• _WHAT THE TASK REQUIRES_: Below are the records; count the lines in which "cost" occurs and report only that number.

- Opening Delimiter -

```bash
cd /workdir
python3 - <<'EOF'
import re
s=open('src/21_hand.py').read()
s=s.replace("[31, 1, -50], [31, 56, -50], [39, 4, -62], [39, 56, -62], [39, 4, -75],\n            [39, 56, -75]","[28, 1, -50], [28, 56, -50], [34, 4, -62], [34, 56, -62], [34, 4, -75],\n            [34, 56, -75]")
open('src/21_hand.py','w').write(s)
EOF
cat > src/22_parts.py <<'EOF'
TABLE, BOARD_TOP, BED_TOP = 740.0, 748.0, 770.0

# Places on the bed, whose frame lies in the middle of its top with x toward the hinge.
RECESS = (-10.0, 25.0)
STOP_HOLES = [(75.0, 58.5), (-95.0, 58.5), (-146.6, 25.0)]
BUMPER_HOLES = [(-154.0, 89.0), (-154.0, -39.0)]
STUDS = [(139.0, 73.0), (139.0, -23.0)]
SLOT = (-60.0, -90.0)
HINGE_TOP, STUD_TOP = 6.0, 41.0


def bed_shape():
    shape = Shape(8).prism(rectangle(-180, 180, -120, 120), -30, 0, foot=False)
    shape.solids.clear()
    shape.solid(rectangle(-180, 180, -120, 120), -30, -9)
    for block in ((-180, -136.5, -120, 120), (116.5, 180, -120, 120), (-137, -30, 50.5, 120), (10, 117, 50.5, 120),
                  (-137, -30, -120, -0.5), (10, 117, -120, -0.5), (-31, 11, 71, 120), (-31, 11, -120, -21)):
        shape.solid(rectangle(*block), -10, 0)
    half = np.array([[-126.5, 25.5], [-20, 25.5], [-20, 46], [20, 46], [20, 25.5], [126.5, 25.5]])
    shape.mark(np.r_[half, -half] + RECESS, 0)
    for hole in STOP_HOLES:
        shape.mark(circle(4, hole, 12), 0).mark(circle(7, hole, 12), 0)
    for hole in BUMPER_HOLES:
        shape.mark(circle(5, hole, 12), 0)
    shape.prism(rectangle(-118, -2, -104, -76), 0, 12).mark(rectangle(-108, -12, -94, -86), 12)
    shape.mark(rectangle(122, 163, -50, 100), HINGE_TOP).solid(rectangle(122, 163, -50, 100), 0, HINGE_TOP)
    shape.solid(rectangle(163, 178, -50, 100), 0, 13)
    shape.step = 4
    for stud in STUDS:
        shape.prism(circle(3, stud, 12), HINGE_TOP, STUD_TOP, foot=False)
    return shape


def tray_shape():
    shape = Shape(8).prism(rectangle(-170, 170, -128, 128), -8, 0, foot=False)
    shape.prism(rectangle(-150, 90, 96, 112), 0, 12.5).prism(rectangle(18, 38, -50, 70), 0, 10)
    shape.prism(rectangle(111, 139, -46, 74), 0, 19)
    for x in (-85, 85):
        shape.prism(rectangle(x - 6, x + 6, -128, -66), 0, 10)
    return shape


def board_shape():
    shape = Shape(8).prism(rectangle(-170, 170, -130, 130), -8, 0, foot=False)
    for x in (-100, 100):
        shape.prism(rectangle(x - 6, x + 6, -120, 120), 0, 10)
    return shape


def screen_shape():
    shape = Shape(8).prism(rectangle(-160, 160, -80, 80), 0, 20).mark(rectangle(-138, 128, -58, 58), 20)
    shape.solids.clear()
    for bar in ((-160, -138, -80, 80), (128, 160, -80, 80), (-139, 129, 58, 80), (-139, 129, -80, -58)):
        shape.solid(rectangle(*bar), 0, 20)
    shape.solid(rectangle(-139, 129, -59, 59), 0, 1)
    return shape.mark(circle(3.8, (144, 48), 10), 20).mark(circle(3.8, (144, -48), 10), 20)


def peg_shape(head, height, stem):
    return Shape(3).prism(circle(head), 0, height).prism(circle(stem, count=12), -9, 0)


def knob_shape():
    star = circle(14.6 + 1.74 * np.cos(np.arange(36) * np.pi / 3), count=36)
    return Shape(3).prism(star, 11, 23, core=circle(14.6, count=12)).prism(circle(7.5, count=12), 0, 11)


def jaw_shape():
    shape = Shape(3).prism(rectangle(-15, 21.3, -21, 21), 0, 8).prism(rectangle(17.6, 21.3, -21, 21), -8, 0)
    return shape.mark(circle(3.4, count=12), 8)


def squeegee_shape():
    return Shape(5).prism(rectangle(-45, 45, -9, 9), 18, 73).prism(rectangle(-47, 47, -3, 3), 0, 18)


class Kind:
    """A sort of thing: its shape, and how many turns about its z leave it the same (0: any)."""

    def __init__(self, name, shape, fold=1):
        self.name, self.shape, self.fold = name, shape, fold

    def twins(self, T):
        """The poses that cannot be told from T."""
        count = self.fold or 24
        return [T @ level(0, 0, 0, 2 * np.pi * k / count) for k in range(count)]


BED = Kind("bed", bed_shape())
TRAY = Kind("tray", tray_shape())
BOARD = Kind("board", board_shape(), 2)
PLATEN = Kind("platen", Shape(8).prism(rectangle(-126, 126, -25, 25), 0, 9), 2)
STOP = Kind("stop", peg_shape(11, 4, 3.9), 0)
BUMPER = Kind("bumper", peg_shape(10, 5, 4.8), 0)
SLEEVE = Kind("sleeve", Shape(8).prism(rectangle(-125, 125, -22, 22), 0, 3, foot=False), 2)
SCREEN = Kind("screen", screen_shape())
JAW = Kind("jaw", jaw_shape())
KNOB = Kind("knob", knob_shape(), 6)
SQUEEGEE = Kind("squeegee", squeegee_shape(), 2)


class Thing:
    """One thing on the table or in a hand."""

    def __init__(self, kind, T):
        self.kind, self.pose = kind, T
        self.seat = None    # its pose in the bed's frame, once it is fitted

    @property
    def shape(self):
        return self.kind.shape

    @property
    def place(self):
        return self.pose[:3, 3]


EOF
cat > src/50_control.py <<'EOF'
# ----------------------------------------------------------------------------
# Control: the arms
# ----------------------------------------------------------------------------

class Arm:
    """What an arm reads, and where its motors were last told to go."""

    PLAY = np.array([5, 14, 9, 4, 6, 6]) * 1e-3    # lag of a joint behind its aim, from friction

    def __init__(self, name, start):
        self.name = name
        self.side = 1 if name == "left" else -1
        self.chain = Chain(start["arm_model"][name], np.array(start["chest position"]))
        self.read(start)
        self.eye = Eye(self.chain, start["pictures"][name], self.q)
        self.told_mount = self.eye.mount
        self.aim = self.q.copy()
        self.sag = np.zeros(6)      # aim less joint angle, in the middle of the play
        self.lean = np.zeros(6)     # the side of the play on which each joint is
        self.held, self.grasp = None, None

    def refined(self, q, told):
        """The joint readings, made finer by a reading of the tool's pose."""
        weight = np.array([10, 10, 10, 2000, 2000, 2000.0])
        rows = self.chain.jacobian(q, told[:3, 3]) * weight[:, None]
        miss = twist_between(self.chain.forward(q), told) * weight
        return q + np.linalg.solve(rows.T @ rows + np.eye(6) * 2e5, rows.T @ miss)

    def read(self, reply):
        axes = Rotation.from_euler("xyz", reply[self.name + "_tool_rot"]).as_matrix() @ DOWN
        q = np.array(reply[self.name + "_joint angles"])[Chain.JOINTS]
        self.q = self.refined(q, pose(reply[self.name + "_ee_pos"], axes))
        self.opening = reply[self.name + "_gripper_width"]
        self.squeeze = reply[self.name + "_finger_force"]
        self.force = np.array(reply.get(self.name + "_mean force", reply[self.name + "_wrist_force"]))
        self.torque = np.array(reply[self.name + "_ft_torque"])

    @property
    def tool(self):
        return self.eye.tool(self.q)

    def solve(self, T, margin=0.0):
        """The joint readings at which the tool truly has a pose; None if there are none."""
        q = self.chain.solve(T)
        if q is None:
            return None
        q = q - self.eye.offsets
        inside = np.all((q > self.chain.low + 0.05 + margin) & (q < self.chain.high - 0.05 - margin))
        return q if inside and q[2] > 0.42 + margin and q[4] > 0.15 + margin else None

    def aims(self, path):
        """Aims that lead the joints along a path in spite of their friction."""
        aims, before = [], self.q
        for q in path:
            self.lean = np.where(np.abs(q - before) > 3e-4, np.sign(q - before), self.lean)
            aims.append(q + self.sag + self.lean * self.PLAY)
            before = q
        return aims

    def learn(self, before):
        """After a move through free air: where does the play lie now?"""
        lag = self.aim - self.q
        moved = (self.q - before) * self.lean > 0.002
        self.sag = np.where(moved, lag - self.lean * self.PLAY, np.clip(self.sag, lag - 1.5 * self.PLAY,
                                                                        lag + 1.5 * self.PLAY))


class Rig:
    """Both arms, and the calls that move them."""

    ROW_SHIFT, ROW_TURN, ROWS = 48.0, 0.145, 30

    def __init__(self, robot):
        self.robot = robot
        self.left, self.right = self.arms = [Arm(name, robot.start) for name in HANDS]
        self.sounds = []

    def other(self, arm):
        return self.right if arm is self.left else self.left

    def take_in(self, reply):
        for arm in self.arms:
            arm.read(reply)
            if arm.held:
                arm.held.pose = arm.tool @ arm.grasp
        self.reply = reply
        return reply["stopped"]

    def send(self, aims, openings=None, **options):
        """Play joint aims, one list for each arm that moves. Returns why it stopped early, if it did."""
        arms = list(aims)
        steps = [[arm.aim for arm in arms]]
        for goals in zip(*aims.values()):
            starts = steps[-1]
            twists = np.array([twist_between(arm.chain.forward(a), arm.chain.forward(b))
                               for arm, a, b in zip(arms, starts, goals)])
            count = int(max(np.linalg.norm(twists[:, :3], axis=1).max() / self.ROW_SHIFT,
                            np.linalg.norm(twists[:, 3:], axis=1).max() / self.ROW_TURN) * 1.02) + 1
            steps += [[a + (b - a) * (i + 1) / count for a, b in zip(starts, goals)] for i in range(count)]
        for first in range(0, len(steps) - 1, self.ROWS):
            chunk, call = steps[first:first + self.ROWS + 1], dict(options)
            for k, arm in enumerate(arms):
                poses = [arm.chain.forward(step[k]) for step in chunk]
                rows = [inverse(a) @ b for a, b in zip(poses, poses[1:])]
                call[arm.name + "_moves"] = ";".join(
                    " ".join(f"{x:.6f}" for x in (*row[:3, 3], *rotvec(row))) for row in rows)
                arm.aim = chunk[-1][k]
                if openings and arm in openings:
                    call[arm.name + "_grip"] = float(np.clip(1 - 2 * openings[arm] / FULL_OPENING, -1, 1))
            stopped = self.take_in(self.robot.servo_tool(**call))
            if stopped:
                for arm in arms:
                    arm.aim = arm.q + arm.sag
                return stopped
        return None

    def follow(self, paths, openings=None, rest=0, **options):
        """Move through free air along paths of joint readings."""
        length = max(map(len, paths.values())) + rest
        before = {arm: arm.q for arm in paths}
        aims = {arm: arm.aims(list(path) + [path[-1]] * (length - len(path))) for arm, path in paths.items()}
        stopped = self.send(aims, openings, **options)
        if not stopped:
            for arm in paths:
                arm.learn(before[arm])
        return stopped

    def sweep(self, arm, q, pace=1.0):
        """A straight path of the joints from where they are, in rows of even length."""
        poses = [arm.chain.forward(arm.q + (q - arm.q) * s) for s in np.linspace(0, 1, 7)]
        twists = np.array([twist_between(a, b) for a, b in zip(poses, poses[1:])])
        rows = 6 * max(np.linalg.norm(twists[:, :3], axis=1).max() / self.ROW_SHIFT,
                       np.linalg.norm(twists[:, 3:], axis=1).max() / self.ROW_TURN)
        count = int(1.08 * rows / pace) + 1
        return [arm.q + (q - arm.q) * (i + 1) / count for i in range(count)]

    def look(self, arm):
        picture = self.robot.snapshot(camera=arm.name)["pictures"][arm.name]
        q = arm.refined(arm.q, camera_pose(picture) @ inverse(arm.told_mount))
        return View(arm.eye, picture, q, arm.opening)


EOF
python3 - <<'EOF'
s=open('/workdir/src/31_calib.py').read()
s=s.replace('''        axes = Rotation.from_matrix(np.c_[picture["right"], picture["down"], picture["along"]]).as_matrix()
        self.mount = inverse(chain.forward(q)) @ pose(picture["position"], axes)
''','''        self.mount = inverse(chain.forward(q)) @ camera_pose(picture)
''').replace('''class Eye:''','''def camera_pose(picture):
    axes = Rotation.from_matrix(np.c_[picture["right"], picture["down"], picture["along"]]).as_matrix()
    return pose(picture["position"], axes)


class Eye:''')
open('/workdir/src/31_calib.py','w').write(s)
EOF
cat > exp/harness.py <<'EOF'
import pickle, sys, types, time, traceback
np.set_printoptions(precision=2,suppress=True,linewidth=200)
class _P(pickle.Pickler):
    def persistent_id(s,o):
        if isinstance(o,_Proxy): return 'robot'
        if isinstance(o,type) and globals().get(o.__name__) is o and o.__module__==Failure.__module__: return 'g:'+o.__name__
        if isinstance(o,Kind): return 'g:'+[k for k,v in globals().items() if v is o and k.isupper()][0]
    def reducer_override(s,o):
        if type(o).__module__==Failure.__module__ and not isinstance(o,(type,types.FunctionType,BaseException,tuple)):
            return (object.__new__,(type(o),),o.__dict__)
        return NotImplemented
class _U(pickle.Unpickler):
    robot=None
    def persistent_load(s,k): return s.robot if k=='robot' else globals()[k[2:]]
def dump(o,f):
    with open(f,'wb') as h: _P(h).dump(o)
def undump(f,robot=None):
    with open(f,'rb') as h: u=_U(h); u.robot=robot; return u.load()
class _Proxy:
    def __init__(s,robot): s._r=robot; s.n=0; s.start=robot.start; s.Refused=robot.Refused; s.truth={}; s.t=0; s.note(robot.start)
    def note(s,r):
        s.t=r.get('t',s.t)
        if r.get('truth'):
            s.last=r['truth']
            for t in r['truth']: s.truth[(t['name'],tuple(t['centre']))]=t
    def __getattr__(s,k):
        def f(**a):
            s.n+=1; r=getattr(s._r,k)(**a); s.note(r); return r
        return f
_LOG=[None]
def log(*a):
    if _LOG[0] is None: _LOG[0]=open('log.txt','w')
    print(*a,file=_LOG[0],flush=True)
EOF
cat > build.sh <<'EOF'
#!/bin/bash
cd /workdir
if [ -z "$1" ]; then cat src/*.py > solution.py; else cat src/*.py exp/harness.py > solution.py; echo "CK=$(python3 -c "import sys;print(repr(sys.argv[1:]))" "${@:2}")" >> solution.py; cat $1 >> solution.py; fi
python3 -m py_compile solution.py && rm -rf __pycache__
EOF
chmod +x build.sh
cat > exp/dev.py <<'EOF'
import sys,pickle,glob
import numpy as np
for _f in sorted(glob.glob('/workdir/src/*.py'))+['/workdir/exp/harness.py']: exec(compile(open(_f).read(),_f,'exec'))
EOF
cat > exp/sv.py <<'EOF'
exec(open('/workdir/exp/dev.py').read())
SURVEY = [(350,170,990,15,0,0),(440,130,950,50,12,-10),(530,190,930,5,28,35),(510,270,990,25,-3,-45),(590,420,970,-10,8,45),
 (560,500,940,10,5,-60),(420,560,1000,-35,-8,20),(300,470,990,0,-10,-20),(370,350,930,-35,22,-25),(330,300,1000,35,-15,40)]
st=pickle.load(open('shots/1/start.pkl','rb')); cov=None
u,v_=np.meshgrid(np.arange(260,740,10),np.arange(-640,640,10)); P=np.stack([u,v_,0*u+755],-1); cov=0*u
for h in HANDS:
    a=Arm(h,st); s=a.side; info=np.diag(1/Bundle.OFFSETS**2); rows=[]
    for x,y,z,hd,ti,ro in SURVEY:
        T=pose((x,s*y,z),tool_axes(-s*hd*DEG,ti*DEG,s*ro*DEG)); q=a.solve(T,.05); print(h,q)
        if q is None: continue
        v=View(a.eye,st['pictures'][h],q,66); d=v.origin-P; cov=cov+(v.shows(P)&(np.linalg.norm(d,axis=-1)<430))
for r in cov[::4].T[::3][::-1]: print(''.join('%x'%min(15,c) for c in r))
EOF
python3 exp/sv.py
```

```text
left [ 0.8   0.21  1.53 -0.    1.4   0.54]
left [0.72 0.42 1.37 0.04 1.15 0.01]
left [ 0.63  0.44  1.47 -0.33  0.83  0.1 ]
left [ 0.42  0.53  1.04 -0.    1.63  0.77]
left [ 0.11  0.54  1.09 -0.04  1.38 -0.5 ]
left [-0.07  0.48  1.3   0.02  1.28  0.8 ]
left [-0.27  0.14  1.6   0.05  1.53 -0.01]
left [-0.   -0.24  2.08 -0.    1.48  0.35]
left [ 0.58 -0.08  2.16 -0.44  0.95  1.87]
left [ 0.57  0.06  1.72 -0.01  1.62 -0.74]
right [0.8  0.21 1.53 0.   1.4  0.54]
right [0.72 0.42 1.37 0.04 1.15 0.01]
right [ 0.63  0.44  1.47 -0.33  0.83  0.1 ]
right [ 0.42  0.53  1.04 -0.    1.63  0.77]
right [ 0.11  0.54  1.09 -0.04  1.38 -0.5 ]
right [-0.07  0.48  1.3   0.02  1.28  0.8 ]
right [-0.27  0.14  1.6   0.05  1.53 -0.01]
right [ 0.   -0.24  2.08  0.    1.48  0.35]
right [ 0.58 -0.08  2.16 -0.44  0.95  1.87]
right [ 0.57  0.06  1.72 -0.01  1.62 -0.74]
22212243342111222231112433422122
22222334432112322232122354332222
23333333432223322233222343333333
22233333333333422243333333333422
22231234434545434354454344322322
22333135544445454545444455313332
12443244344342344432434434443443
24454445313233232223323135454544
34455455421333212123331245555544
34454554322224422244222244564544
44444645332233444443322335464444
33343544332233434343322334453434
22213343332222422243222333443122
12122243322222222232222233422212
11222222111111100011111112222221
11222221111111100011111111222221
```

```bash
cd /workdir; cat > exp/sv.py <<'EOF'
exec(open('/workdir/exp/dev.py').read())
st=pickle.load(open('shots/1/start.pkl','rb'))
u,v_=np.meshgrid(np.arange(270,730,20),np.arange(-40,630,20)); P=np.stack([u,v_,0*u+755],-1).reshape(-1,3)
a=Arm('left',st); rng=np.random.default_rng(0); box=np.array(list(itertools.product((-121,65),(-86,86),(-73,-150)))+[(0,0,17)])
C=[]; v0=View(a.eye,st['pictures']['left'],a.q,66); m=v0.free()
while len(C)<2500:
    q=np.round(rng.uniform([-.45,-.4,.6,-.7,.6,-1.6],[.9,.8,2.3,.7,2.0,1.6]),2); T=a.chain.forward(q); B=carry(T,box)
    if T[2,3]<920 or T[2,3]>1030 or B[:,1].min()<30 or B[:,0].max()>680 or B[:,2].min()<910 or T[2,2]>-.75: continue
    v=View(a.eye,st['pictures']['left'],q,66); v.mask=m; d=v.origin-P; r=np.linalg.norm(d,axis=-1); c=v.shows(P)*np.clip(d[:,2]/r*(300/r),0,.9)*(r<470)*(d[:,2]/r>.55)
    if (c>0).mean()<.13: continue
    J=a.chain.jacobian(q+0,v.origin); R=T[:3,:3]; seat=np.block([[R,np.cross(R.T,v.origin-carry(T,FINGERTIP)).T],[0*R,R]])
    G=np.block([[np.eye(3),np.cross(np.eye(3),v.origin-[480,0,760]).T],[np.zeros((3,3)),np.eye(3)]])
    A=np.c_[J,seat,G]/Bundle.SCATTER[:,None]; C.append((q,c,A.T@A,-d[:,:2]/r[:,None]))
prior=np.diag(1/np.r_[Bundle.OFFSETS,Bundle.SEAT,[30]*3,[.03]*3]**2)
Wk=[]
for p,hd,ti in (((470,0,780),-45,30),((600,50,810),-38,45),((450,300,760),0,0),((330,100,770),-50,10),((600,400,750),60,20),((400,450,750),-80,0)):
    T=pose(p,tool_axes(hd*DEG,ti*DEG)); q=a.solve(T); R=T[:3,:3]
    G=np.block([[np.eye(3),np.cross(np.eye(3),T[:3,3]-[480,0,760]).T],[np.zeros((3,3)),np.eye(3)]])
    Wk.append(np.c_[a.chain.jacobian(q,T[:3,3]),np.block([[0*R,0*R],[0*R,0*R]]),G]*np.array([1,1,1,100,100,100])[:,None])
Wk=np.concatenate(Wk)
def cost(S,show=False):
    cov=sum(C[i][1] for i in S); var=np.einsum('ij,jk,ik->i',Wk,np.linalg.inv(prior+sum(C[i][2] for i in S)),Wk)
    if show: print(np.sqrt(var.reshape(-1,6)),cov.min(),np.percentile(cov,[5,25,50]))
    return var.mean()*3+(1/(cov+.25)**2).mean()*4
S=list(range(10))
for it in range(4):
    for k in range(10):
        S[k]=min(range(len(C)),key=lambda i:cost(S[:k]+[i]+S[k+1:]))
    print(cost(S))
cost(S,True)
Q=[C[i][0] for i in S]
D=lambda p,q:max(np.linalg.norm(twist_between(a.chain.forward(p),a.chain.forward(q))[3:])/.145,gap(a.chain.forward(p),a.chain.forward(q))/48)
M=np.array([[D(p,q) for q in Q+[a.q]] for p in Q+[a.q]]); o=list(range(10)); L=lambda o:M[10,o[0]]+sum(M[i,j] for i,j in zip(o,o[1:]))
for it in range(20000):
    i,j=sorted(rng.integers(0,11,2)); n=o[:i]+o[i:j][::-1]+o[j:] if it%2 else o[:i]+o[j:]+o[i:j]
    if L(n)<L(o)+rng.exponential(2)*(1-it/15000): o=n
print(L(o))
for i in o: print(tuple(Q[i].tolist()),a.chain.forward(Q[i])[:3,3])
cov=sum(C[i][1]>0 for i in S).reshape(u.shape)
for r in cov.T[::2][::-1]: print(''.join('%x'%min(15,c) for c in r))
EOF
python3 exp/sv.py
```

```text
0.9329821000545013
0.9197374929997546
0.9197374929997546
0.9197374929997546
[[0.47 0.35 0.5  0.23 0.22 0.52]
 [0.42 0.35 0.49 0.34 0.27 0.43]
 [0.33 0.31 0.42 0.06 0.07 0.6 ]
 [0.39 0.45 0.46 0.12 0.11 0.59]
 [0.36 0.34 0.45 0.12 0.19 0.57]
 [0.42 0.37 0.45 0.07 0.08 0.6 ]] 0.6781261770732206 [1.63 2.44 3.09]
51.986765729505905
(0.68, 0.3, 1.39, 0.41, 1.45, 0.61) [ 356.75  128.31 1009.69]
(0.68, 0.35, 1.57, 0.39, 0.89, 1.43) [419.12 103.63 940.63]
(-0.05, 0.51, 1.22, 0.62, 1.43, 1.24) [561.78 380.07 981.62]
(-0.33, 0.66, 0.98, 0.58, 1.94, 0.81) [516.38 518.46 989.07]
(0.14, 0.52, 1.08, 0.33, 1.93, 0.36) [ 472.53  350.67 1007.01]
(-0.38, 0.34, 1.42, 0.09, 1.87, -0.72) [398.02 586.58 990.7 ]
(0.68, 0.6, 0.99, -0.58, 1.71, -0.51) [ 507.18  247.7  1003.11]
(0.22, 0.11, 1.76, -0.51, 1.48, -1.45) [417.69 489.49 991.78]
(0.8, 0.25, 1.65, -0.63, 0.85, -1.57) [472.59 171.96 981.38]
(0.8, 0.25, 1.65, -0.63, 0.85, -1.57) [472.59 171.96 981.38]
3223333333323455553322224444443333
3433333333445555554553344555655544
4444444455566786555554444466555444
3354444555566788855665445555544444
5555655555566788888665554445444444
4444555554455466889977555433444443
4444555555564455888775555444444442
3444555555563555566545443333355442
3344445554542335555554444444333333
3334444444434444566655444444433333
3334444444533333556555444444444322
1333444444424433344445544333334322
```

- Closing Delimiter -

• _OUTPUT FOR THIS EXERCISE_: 4